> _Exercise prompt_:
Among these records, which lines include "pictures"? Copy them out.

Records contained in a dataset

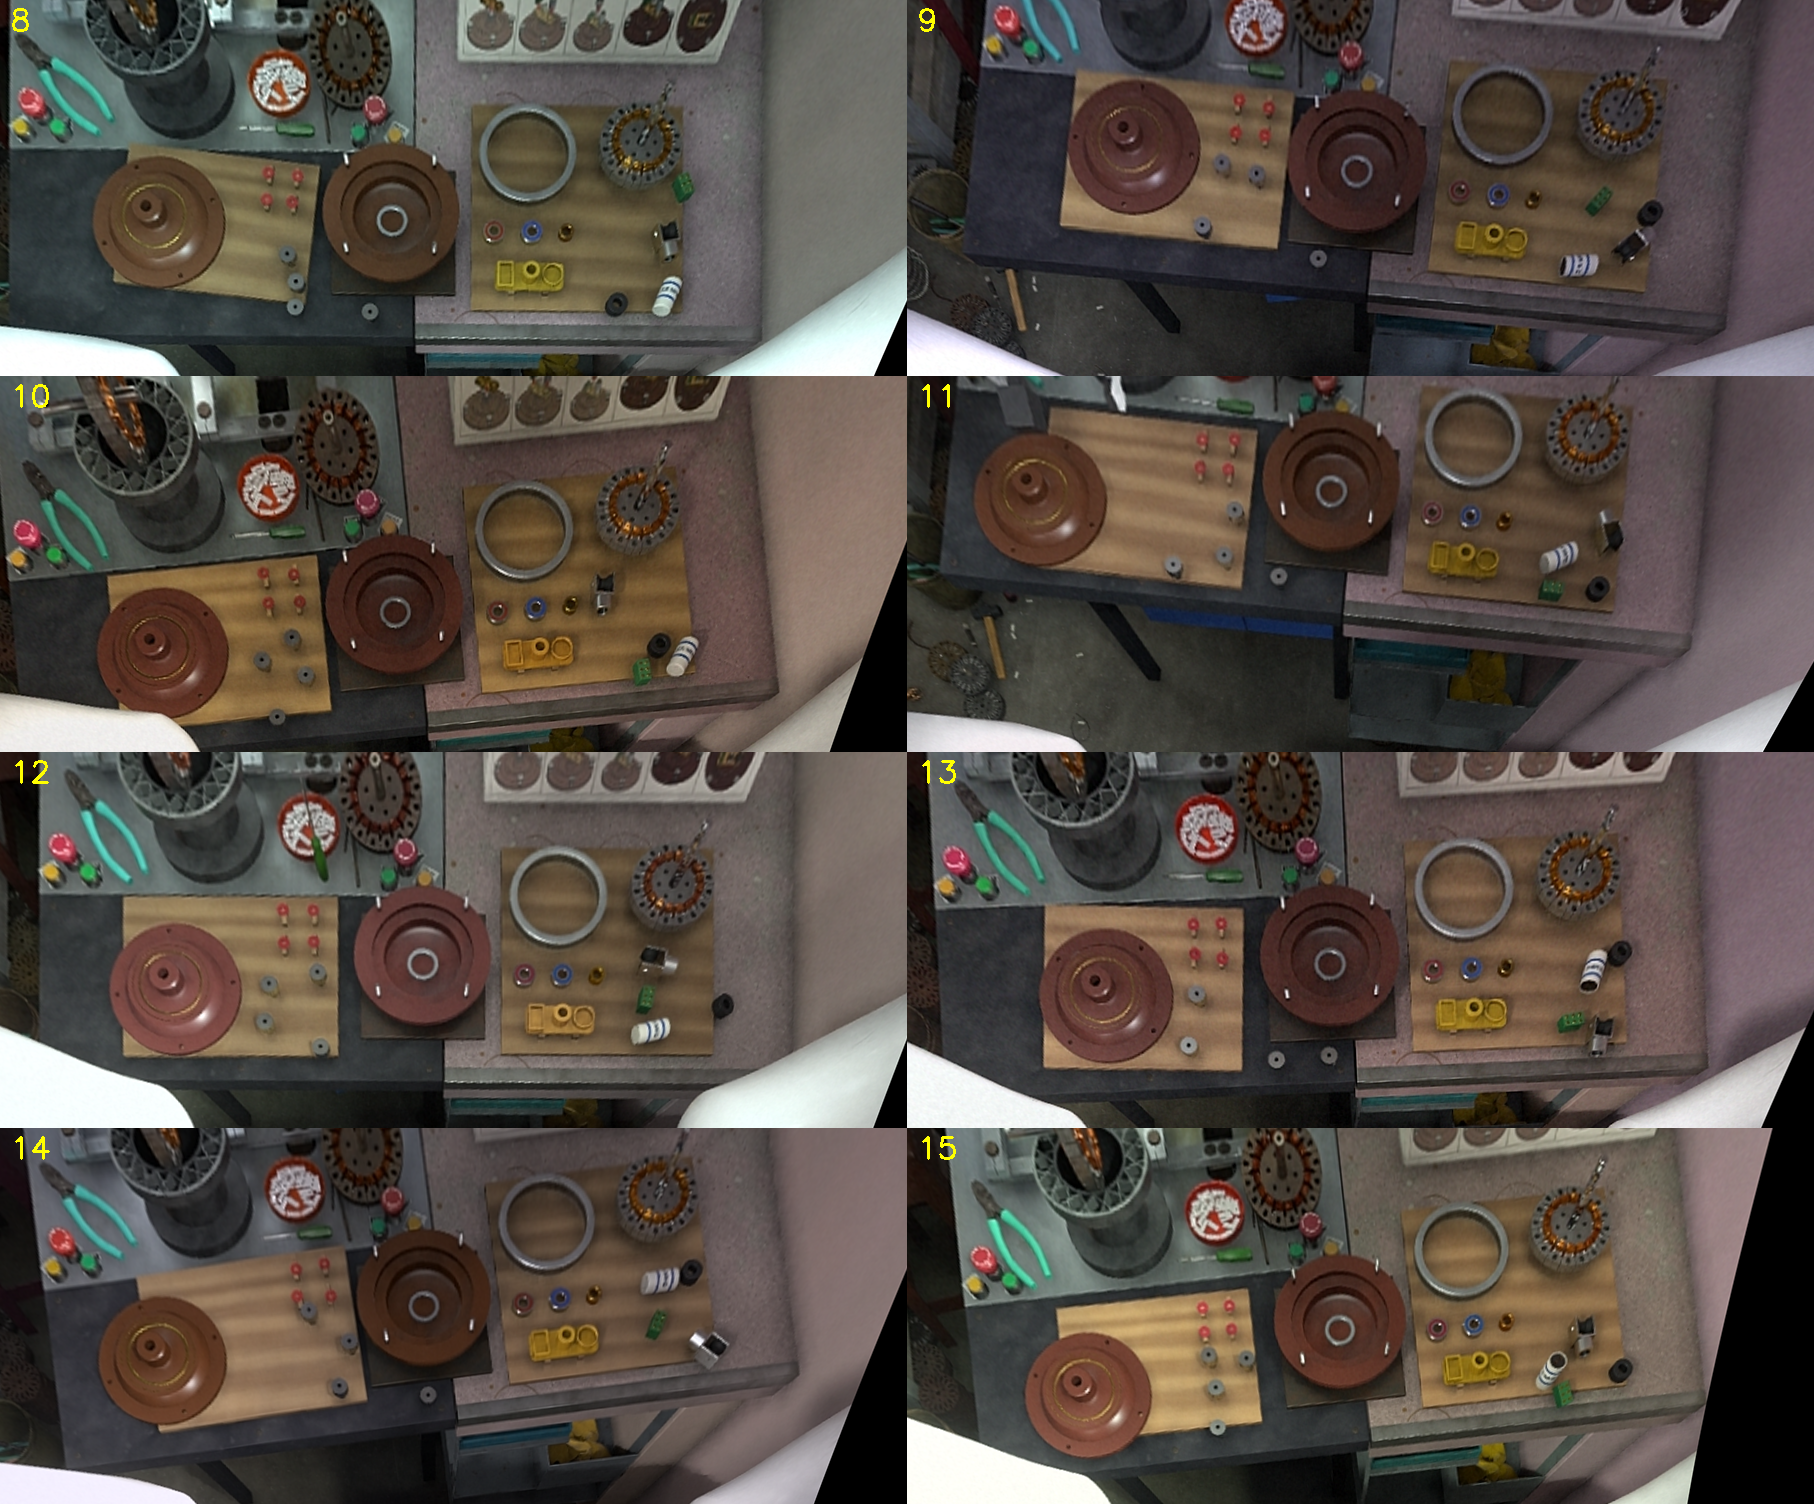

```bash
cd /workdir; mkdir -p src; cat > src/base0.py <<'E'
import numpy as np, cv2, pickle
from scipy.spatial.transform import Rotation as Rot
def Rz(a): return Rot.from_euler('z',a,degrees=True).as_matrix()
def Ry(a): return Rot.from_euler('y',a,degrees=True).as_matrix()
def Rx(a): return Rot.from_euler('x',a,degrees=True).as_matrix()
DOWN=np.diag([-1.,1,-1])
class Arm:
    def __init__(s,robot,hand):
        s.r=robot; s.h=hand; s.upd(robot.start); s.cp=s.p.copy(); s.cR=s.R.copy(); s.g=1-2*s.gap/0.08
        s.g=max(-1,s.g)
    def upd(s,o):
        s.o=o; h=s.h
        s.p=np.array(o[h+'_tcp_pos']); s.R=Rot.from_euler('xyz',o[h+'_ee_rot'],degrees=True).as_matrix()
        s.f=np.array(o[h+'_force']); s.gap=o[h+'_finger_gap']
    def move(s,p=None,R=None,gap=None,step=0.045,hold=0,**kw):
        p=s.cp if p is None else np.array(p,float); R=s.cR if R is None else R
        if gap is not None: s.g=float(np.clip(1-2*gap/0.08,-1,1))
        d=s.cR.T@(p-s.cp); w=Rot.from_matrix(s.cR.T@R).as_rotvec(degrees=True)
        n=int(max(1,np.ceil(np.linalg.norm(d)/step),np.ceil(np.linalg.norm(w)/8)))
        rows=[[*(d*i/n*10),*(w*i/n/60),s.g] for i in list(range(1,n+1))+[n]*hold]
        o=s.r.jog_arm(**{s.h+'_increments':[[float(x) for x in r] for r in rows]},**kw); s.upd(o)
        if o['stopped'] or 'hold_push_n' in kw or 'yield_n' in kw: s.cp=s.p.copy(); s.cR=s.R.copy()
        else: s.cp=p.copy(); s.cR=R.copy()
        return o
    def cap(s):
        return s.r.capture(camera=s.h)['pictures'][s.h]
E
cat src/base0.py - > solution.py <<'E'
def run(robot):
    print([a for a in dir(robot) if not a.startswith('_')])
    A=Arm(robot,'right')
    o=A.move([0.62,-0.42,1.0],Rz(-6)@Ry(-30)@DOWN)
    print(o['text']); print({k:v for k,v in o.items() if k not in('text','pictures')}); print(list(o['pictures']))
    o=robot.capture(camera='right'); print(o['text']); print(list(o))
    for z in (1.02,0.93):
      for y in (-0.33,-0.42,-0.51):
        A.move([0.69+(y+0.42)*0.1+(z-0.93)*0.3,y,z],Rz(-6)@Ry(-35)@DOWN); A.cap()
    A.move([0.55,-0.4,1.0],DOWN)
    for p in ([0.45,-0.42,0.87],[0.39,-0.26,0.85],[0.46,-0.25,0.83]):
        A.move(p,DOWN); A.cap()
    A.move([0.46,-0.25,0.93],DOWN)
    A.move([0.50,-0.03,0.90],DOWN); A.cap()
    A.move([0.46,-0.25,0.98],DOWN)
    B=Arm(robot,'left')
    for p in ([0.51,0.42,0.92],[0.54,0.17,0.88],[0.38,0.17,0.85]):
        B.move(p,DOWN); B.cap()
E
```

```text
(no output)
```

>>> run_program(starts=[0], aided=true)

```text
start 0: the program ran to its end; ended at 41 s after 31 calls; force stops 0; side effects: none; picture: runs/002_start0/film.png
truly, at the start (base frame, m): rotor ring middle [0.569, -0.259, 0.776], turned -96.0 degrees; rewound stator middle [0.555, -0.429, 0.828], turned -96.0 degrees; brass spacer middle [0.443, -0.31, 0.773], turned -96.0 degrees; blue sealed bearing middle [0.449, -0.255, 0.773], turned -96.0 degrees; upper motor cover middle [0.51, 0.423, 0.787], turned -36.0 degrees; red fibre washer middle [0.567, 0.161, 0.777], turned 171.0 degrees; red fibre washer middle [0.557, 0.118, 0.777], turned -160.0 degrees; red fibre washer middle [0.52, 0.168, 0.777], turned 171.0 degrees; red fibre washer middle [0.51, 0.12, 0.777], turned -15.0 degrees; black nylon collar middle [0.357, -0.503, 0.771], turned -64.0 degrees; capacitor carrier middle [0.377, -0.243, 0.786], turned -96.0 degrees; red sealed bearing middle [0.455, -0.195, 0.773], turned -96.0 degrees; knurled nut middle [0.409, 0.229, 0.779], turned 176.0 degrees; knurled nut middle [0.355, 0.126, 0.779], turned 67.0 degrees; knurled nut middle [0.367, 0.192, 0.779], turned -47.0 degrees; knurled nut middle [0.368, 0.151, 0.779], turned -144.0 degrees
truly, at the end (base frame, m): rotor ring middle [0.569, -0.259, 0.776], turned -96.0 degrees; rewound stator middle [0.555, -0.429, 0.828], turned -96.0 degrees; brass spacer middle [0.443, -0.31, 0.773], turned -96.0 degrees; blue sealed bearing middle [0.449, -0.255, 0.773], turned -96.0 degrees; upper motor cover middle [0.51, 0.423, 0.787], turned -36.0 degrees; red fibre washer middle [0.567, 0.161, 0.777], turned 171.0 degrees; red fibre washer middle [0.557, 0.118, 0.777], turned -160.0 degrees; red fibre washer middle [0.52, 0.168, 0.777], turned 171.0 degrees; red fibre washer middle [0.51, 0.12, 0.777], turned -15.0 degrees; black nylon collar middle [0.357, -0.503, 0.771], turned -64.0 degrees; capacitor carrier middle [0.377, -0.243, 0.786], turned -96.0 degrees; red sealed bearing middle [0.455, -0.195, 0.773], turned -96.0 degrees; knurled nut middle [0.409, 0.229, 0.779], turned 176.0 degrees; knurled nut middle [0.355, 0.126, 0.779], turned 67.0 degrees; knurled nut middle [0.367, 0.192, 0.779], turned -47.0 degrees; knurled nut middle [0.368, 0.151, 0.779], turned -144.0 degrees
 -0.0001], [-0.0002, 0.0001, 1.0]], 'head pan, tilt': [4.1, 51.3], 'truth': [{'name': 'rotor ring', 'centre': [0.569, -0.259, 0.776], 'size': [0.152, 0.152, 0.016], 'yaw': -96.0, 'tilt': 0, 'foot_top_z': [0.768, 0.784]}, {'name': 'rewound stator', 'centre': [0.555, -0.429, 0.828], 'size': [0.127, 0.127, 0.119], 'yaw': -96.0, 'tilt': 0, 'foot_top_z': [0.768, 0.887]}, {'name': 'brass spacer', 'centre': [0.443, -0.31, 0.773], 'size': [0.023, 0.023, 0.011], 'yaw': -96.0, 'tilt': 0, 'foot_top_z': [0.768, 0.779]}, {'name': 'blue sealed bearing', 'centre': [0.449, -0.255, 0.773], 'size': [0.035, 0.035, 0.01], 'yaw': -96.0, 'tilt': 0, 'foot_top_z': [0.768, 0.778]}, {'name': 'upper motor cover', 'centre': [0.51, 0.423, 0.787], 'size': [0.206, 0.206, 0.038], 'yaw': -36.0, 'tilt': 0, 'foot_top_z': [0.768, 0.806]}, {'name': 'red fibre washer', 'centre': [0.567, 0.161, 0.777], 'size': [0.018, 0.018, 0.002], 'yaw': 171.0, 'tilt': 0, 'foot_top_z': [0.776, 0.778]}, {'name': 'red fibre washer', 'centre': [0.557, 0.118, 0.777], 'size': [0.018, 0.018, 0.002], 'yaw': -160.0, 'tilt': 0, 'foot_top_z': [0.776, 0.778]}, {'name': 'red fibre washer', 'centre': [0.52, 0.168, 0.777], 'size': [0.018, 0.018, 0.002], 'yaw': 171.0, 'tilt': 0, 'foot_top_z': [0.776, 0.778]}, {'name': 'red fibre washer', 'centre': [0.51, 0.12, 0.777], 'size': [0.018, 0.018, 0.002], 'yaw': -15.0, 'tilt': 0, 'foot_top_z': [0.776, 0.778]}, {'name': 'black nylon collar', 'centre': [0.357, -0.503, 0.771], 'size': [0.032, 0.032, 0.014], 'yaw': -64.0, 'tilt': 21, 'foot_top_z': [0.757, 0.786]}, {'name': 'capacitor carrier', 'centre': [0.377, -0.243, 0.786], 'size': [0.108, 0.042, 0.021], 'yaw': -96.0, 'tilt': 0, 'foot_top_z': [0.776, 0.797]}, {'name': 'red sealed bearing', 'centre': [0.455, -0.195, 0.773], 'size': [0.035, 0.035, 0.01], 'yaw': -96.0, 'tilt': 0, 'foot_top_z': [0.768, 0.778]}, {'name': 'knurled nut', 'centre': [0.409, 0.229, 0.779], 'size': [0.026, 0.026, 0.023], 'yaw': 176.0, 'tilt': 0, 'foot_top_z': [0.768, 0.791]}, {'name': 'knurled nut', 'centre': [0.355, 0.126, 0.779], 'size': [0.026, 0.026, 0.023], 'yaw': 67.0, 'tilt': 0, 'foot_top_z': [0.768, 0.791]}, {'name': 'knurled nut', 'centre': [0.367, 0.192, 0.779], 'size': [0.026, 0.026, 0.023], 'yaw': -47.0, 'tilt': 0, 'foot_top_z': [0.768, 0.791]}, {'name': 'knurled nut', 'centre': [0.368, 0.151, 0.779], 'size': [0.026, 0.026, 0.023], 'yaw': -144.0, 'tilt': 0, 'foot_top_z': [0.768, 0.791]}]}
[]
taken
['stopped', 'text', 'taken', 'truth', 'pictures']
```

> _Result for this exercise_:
        return s.r.capture(camera=s.h)['pictures'][s.h]
    print(o['text']); print({k:v for k,v in o.items() if k not in('text','pictures')}); print(list(o['pictures']))
['stopped', 'text', 'taken', 'truth', 'pictures']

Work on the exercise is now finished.